Head of R.I. human services moved to focus on Medicaid

3:02 PM Wed, Oct 15, 2008 | | Write the first comment
By Katherine Gregg    Email this author |   Email this entry

Gary Alexander, the director of the state's Department of Human Services, is no longer is charge of the day-to-day operations of the agency, according to a memo obtained by The Providence Journal that says he has been reassigned so that he can "focus all of his efforts'' on "reforming the Medicaid Program and achieving Medicaid budget savings.''

While Alexander will be allowed to keep his title -- and cabinet-level salary -- William Camara, the former administrator of the Rhode Island Veterans Home in Bristol, has been temporarily assigned a new job as "acting deputy director'' of the Department of Human Services "to take on the leadership and day to day operations of all other Department of Human Services divisions and programs.''

"Bill will report directly to me so that Gary can dedicate all of his attention to Medicaid,'' wrote Adelita Orefice, the deputy secretary in charge of the state's Office of Health & Human Services, in the e-mail that went out last week. For reasons that are not yet clear, the move went unannounced by the governor's office.

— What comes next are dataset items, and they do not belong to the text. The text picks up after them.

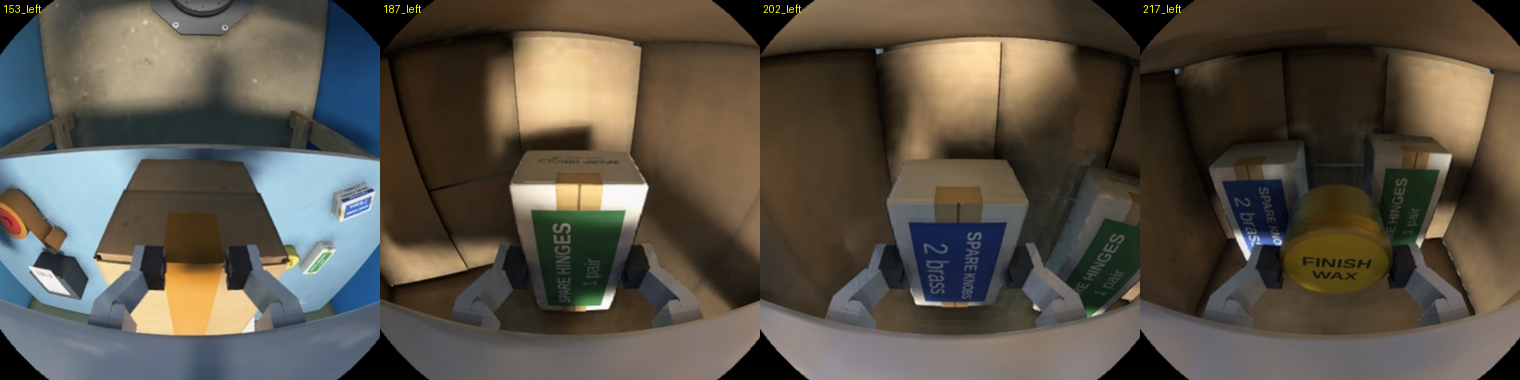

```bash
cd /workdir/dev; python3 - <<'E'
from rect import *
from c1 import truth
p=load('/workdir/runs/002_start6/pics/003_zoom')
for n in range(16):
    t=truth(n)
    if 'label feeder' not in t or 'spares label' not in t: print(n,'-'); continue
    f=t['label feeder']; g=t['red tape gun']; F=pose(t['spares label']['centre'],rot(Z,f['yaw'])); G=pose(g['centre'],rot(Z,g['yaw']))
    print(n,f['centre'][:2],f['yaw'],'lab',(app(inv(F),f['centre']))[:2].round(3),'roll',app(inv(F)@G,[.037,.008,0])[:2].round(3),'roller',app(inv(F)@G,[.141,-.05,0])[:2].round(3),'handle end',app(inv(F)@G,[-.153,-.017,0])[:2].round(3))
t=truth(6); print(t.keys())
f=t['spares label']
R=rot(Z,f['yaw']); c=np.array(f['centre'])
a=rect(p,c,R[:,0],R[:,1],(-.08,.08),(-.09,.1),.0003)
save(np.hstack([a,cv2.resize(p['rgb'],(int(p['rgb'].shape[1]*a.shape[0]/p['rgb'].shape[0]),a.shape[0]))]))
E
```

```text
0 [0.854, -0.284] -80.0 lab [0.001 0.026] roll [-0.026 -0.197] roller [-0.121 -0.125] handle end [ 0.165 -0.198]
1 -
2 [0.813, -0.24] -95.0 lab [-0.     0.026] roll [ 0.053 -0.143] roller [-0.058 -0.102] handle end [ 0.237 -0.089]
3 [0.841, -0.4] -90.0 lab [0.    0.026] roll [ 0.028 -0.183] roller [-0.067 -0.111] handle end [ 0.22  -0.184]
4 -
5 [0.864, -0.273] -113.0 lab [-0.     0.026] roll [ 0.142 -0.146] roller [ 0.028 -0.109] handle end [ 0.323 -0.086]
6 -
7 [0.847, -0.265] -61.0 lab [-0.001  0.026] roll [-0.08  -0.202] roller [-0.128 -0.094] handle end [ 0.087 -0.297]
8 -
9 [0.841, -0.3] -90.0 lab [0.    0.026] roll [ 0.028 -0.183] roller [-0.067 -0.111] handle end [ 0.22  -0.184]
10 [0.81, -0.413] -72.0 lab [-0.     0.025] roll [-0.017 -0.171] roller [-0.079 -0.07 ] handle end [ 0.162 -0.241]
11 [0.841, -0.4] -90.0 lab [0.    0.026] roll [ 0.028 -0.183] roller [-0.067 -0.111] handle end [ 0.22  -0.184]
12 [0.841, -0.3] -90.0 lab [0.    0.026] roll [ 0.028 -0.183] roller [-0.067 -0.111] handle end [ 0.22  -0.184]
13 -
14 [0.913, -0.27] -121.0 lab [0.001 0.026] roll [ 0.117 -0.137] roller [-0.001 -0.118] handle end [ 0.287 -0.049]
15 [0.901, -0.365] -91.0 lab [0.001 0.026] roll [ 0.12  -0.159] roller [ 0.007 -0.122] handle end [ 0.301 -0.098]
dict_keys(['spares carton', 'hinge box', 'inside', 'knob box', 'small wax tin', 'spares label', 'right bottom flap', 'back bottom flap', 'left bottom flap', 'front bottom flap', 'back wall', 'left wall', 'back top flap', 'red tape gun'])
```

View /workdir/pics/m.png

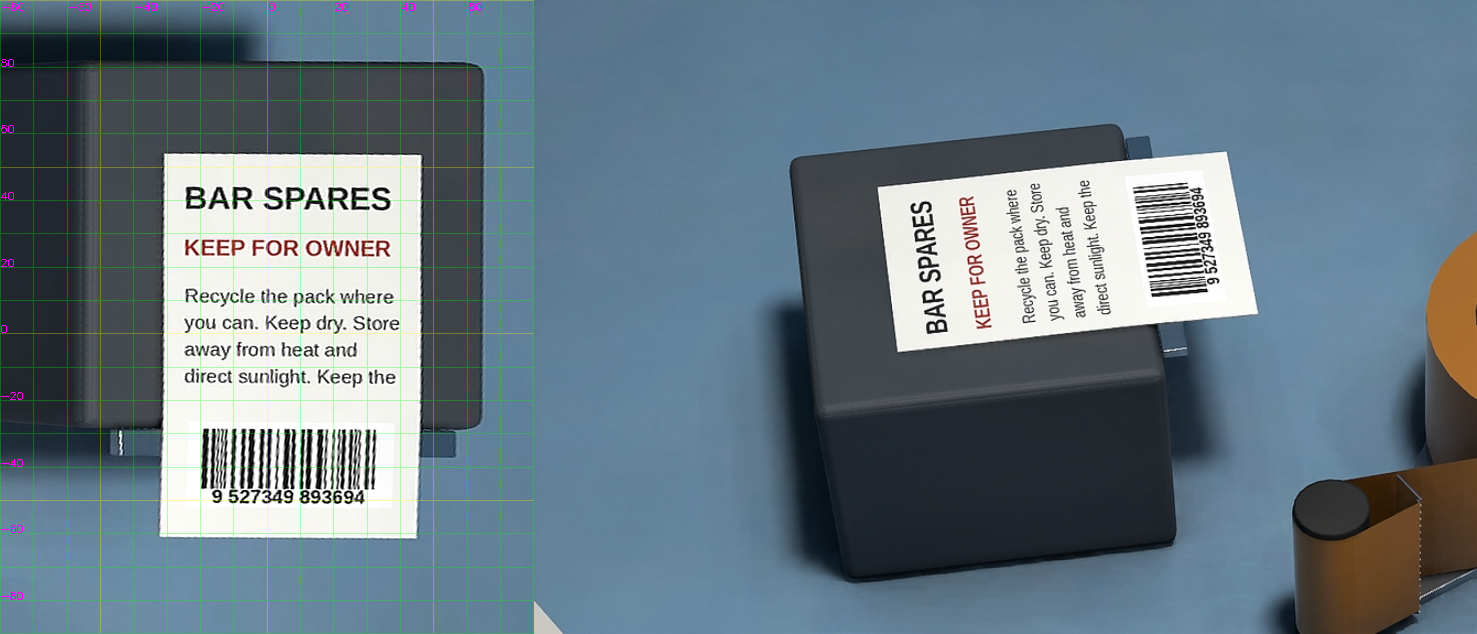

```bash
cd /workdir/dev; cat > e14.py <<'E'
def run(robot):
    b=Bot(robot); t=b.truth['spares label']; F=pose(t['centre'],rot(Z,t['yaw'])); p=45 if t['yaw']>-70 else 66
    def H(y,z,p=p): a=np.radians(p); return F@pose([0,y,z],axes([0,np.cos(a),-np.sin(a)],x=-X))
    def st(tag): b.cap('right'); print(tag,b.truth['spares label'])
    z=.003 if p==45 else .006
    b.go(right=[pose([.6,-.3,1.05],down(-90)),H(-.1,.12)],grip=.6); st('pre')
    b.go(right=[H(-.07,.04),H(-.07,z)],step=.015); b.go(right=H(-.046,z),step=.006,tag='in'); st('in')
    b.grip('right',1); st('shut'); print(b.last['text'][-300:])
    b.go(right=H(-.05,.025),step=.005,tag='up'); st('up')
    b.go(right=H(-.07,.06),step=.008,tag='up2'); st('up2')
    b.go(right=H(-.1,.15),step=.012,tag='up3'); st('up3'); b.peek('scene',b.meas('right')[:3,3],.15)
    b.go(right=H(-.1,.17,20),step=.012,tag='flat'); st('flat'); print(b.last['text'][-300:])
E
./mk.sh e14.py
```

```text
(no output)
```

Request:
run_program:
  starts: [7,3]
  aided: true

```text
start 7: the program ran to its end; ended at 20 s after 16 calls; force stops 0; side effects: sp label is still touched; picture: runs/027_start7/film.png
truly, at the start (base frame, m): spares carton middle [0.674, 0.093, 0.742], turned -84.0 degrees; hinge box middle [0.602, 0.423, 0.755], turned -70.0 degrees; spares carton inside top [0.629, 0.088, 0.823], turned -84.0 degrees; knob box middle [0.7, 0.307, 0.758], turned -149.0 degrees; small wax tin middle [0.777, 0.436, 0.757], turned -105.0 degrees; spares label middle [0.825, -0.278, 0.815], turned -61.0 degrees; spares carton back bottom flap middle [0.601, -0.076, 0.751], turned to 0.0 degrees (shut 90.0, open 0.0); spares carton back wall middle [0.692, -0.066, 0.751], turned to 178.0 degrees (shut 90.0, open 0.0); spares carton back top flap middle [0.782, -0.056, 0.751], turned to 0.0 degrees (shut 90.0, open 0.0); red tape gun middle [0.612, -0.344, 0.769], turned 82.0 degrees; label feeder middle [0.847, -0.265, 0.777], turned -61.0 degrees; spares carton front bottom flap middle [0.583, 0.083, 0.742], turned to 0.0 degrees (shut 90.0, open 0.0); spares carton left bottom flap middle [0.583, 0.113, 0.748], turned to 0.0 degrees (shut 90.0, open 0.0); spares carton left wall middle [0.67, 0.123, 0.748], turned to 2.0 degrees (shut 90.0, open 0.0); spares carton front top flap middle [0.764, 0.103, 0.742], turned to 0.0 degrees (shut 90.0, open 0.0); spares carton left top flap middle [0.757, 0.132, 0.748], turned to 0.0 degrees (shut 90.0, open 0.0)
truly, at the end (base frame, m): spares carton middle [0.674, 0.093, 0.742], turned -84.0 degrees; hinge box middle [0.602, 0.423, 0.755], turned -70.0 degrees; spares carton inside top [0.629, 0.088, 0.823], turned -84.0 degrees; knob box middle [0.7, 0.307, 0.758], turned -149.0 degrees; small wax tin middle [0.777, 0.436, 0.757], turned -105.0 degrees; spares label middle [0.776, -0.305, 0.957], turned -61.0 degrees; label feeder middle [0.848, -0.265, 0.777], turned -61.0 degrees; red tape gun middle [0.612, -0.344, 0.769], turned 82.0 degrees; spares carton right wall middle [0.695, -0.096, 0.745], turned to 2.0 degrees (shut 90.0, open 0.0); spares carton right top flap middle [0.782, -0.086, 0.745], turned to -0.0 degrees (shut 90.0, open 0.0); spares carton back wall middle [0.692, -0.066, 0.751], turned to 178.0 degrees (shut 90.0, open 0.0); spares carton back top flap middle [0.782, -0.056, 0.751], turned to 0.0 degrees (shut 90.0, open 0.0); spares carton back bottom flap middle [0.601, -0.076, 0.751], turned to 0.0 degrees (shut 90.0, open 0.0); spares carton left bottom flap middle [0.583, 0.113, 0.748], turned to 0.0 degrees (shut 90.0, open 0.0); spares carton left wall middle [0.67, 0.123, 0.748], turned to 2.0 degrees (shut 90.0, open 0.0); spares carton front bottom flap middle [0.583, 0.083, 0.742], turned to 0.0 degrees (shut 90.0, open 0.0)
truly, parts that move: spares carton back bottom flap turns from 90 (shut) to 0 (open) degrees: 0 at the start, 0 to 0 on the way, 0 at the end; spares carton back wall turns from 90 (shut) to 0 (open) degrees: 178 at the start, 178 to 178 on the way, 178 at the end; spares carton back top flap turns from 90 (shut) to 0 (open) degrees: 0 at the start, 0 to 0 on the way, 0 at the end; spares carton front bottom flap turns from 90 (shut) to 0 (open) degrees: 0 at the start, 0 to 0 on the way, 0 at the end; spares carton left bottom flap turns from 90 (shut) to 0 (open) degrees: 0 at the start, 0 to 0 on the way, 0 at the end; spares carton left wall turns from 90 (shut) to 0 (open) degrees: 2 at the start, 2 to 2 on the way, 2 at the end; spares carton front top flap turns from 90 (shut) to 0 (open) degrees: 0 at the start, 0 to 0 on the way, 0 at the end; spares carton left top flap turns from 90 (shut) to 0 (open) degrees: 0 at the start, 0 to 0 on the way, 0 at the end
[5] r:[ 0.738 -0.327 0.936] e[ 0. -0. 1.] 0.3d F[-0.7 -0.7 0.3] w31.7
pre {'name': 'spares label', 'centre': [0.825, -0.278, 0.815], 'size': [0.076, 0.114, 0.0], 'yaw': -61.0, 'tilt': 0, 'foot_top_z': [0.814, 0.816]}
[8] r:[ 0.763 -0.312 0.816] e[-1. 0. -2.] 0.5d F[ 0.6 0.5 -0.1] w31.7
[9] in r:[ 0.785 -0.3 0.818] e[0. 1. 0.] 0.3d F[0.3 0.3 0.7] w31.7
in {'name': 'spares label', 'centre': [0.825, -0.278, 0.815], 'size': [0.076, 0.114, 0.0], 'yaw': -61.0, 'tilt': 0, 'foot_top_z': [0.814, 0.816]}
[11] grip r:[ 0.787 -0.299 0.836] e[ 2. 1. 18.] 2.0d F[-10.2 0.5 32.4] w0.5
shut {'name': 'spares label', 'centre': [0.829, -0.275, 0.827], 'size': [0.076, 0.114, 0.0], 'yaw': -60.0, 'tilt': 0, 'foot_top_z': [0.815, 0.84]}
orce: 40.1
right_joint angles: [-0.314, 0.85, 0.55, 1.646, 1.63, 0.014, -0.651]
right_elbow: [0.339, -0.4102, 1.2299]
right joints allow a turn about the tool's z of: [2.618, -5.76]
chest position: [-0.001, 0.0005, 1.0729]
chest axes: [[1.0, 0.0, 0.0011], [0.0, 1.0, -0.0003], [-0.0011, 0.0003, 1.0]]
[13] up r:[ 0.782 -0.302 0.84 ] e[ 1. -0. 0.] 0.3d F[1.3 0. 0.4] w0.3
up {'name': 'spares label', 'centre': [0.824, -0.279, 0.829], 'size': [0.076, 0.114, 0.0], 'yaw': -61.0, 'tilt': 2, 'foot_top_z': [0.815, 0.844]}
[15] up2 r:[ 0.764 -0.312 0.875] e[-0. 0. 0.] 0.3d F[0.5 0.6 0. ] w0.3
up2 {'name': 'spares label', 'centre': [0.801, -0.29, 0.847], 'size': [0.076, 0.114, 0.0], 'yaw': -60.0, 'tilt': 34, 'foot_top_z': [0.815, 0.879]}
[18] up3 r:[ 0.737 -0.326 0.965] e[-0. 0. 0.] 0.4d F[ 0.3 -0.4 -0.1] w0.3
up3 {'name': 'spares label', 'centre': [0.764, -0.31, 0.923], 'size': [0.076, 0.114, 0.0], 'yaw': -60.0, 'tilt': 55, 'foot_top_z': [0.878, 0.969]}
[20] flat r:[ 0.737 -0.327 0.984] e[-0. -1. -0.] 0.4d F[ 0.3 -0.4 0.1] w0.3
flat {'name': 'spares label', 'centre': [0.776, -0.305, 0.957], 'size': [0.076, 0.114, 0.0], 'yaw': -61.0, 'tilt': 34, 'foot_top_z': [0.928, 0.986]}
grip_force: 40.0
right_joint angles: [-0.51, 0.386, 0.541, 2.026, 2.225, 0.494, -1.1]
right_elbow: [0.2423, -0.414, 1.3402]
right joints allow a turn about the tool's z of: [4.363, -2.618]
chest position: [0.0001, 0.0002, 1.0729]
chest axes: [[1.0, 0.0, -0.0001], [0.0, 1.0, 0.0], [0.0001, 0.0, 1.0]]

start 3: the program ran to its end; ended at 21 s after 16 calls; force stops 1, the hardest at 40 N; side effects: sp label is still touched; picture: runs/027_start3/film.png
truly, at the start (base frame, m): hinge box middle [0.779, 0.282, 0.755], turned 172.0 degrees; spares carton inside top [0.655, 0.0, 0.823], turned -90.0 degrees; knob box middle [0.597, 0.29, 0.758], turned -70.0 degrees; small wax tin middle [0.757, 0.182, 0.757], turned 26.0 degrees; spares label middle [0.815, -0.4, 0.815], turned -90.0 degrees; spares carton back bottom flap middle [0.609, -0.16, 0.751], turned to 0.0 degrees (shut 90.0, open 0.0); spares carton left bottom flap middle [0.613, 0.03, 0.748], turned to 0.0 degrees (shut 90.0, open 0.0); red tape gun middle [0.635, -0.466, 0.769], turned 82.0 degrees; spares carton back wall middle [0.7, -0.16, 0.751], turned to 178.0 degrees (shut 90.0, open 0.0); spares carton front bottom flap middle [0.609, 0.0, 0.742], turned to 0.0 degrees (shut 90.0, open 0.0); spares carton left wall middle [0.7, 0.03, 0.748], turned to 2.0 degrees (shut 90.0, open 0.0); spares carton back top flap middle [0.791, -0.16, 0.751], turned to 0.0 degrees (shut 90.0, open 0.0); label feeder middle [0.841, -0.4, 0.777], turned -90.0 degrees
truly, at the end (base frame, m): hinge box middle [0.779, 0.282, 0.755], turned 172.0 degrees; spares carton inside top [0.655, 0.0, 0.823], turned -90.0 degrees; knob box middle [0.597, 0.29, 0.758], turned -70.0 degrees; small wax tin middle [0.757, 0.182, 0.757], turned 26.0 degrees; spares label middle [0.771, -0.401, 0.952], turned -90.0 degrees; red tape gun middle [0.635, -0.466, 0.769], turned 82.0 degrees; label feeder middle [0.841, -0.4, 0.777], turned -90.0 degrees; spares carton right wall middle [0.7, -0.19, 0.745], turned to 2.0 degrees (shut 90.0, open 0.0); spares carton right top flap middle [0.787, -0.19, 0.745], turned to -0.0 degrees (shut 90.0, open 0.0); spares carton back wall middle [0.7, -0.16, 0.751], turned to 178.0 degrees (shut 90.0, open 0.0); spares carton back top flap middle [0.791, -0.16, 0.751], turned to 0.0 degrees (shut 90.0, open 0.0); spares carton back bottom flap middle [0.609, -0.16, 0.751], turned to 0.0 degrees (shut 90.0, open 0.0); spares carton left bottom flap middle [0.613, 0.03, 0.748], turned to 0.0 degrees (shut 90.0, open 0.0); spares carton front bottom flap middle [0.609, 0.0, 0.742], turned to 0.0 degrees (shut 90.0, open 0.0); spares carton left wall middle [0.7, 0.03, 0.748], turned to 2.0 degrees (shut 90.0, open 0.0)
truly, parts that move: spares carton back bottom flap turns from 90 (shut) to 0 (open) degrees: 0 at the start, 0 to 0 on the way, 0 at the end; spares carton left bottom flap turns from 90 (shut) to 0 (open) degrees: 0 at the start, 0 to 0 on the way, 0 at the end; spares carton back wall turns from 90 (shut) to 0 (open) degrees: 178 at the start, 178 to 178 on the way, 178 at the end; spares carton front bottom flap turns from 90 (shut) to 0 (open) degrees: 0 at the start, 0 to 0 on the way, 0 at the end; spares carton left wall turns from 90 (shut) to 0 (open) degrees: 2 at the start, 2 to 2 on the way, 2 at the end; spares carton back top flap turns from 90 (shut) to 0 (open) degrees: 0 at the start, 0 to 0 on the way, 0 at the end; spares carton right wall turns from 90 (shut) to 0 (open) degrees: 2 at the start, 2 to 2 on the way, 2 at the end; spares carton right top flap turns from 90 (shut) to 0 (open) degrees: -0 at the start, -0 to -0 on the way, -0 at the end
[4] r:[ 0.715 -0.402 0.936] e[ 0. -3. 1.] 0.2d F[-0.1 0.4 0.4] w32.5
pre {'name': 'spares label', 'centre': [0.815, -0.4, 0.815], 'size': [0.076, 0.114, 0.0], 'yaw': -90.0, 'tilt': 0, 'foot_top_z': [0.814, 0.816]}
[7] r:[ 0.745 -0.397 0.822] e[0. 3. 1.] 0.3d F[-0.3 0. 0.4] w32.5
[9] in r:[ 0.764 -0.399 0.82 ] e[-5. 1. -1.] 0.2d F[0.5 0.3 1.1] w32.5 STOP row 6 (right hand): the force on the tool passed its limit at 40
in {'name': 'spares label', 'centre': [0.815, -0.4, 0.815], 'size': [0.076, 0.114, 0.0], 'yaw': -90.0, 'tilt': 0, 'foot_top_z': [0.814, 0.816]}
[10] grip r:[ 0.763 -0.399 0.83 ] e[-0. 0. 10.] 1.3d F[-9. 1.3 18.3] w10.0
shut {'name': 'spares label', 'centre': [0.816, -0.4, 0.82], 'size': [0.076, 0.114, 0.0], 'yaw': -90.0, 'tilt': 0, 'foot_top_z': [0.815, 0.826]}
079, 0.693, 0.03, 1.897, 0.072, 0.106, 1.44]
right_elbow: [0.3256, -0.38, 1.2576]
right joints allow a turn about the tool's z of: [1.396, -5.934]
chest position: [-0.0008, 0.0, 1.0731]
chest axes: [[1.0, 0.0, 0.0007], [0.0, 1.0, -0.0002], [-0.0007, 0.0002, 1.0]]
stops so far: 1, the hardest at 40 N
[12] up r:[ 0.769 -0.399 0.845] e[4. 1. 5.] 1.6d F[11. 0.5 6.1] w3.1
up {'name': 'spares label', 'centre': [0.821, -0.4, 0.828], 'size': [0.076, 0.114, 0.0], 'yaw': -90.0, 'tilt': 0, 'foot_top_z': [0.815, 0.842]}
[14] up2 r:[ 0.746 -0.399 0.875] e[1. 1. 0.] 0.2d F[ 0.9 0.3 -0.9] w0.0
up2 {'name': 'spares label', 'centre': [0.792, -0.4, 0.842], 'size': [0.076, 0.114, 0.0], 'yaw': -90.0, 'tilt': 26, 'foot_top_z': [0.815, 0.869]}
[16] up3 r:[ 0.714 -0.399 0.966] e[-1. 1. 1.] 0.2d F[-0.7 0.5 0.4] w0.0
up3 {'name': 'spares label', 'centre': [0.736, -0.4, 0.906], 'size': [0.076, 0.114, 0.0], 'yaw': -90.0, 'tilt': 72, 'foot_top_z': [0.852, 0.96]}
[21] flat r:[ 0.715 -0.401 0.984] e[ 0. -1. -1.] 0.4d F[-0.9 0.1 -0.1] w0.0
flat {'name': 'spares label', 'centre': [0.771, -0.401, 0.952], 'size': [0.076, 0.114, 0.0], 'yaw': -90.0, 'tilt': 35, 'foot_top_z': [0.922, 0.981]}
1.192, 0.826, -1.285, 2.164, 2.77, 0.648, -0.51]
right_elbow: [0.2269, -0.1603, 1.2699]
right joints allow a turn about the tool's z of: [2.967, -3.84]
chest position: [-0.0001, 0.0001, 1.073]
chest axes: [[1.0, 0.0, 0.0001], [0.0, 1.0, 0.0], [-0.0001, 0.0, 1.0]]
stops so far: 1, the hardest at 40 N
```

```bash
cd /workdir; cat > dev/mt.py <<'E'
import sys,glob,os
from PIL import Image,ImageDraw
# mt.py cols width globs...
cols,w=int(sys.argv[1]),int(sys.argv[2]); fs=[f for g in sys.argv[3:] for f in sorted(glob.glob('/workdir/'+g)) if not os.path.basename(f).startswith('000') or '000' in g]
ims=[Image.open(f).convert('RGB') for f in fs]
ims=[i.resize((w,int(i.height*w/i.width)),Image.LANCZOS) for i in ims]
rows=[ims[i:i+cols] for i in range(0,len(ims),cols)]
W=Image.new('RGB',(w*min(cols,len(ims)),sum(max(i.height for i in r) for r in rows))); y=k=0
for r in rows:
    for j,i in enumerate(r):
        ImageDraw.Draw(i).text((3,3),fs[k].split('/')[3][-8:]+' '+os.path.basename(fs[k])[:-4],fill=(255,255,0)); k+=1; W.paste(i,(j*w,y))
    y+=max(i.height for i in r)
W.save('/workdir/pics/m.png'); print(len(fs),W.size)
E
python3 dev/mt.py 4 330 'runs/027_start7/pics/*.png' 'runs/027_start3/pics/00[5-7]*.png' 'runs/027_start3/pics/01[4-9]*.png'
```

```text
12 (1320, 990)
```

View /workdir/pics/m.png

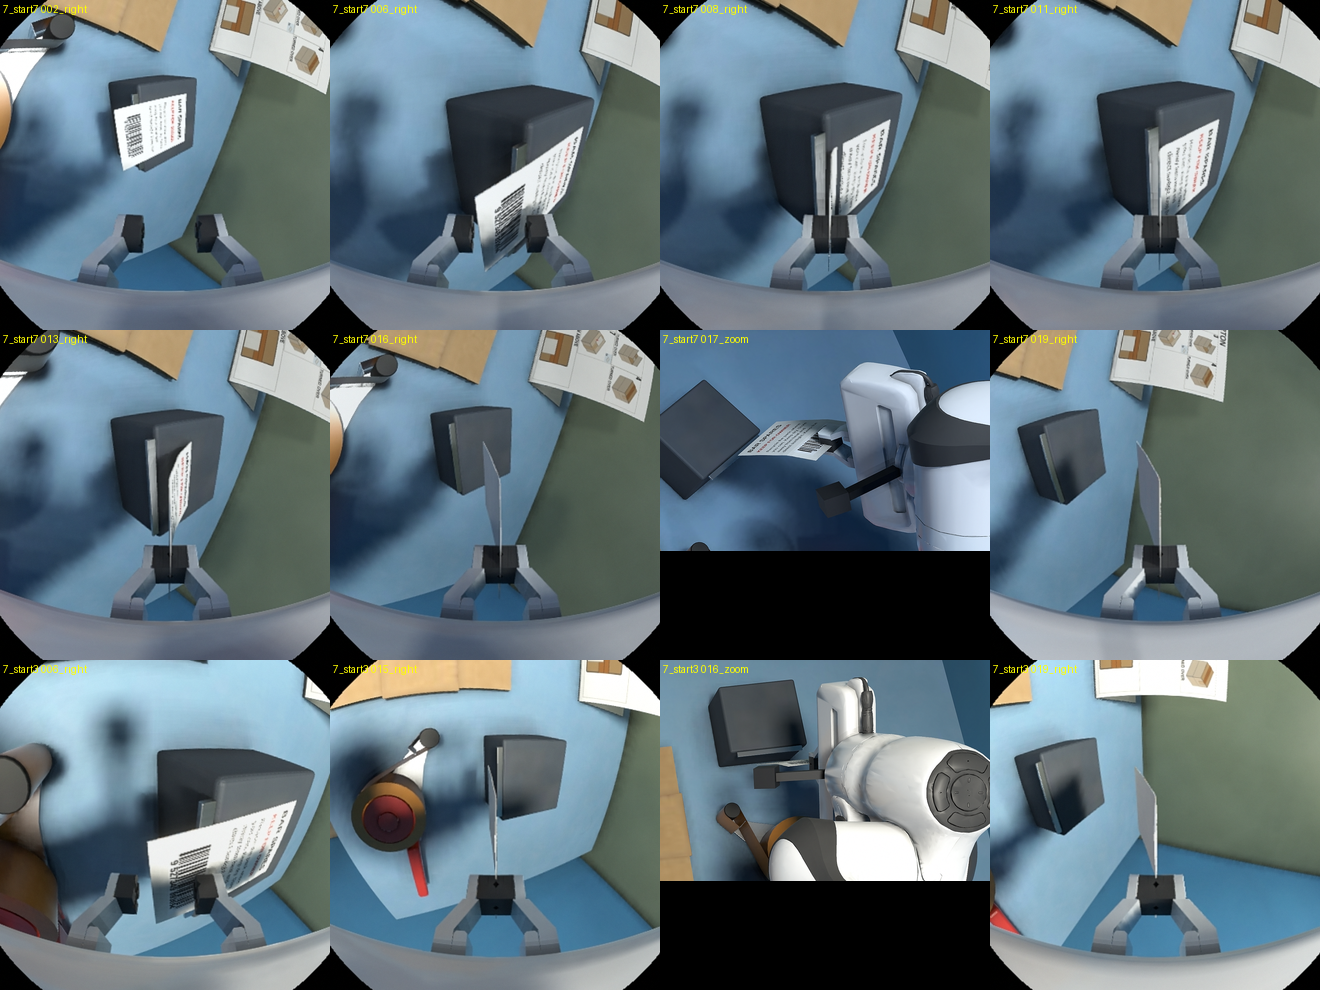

Driving the move is the state's slow-moving effort to win a "global'' Medicaid waiver aimed at saving up to $67 million in the current budget year. The waiver request has now been submitted to the federal government. But as the Fitch Rating Service noted earlier this week when it downgraded the credit rating on $1 billion in Rhode Island debt, the state's chances of achieving those savings get slimmer with each passing month.

Coincidentally, a legislative commission is holding a hearing tonight on a report critical of past operations of the Veterans Home.

Orefice said Camara was not in charge during the period in question, the management team that was is largely gone, and the current administrator was moved over from a top position in another state agency -- the Department of Mental Health, Retardation and Hospitals -- to fill Camara's slot.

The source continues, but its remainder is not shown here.